「愛してる」、その続きを君に


風が優しく部屋に吹き込んみ、ハタハタと白いカーテンレースをはためかせては、すっと身を引く。


「お父さん」


夏海はかすれてはいるものの、しっかりとした声で克彦に言った。


「ベッドを起こしてくれない?海が見たいから」


その様子に今日は調子がいいのだと彼は思い、娘の言うとおりにリクライニングベッドを操作した。

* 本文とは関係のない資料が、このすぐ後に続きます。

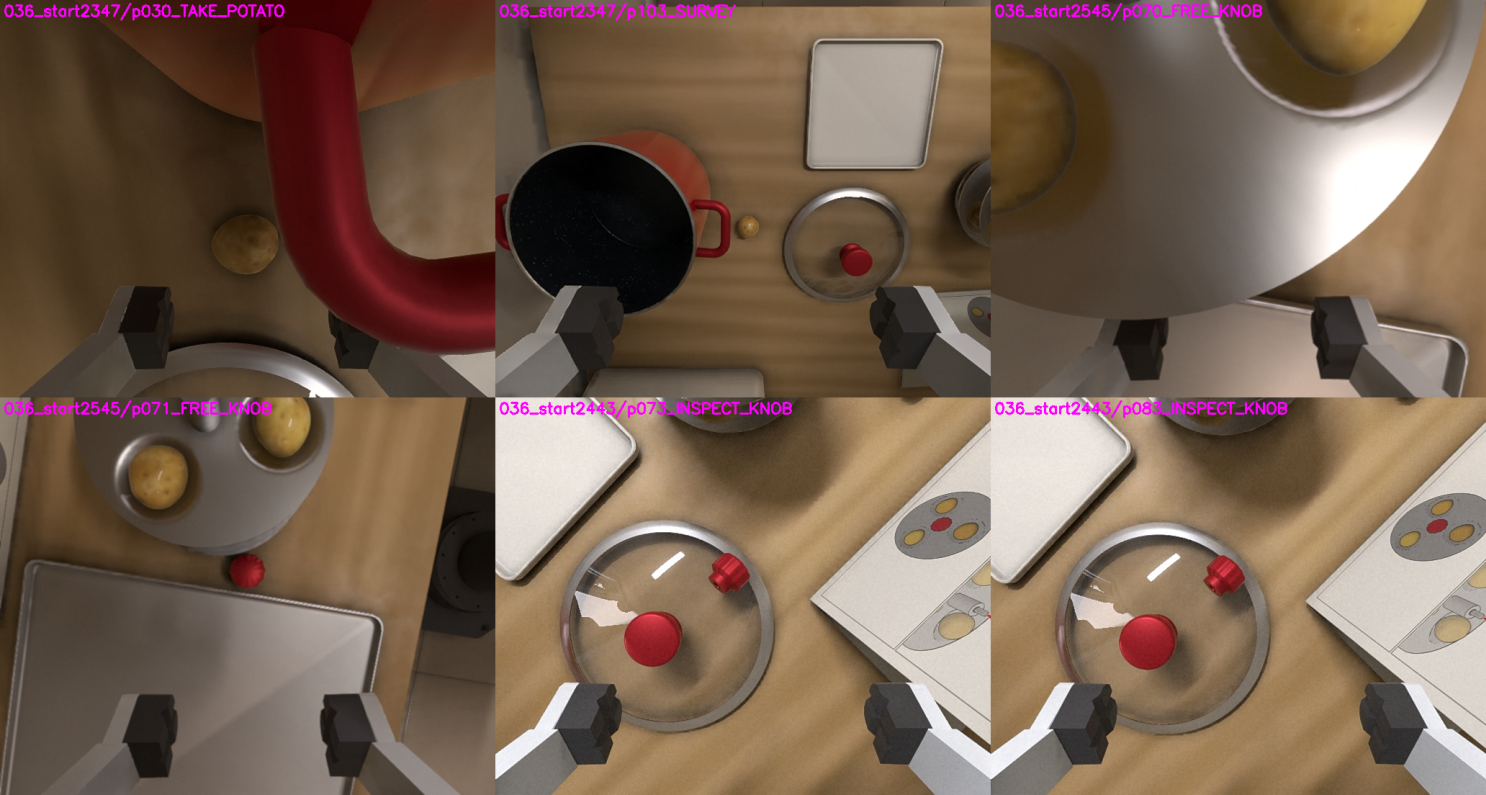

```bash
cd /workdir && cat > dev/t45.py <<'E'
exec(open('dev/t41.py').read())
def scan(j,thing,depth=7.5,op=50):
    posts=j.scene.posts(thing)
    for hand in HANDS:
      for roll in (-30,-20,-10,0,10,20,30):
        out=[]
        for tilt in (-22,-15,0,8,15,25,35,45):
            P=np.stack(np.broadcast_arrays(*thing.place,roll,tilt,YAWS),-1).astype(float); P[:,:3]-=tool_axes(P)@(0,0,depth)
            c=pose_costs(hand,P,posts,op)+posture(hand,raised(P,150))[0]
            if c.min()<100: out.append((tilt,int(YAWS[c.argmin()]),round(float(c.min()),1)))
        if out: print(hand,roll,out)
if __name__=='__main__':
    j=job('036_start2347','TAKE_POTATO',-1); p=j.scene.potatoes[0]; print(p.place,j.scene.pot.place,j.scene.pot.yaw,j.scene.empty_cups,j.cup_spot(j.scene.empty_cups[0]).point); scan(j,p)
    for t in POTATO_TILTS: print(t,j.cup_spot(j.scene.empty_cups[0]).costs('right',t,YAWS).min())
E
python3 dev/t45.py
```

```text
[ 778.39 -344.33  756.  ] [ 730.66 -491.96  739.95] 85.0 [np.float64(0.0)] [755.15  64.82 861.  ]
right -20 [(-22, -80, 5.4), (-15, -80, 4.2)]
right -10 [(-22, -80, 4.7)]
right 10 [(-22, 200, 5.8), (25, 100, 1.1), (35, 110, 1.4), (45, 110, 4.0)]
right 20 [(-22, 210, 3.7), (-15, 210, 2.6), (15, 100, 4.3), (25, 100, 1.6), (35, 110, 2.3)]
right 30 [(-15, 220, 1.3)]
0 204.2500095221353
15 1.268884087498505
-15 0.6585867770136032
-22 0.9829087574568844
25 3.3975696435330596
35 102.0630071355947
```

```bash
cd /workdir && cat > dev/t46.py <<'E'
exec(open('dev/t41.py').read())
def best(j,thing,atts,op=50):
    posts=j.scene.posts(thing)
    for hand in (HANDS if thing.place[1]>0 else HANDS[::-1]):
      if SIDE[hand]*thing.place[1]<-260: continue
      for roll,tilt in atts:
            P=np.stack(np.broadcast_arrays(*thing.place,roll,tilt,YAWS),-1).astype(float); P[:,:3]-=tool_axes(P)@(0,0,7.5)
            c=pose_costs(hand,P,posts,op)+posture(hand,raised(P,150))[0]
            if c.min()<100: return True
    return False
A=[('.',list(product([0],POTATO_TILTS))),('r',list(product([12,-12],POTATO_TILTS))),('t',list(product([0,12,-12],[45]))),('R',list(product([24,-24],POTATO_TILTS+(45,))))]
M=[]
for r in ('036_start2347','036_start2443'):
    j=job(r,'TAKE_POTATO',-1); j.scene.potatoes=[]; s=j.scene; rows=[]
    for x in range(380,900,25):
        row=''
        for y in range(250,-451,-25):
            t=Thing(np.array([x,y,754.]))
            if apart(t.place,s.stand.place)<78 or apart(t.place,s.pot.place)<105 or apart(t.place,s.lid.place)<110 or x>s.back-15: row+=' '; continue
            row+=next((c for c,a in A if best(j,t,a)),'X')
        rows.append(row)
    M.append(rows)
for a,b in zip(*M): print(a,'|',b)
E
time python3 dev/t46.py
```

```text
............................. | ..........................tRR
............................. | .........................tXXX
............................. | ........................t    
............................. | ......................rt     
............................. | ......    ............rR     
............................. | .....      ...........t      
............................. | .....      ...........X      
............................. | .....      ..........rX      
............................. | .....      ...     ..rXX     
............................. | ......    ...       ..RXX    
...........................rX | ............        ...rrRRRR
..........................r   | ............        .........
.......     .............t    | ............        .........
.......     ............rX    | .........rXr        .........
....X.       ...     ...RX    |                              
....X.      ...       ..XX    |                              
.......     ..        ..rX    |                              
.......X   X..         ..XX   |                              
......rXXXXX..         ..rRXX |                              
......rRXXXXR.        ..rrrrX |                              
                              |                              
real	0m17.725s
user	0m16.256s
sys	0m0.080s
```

視界が広がるにつれ、夏海の顔も光が射すように明るくなる。


「気分は悪くないか」


「ちっとも。最高にいい気分」


そうかすかに笑って、入ってくる風に目を細めて微笑む。


しばらくふたりで海を見ていた。


あちらこちらに光の粒を散りばめながら、海面は波もほとんど立たず、穏やかだった。



夏海が生まれた日もこんないい天気だったな、と克彦は思い出した。


「明日はおまえの誕生日だな。何か欲しいものはあるか」


夏海は少し考えるそぶりをすると「ないなぁ」と肩をすくめた。


「今までなら欲しいものいっぱいあったのに、いざお父さんのほうからそう訊かれると思い付かない」


「それは惜しいな、何でも買ってやろうと思ってたのにな」


「ほんとに?やだ、ちょっと考えるから待って」


そう言って笑うと同時に夏海は咳き込んで前屈みになった。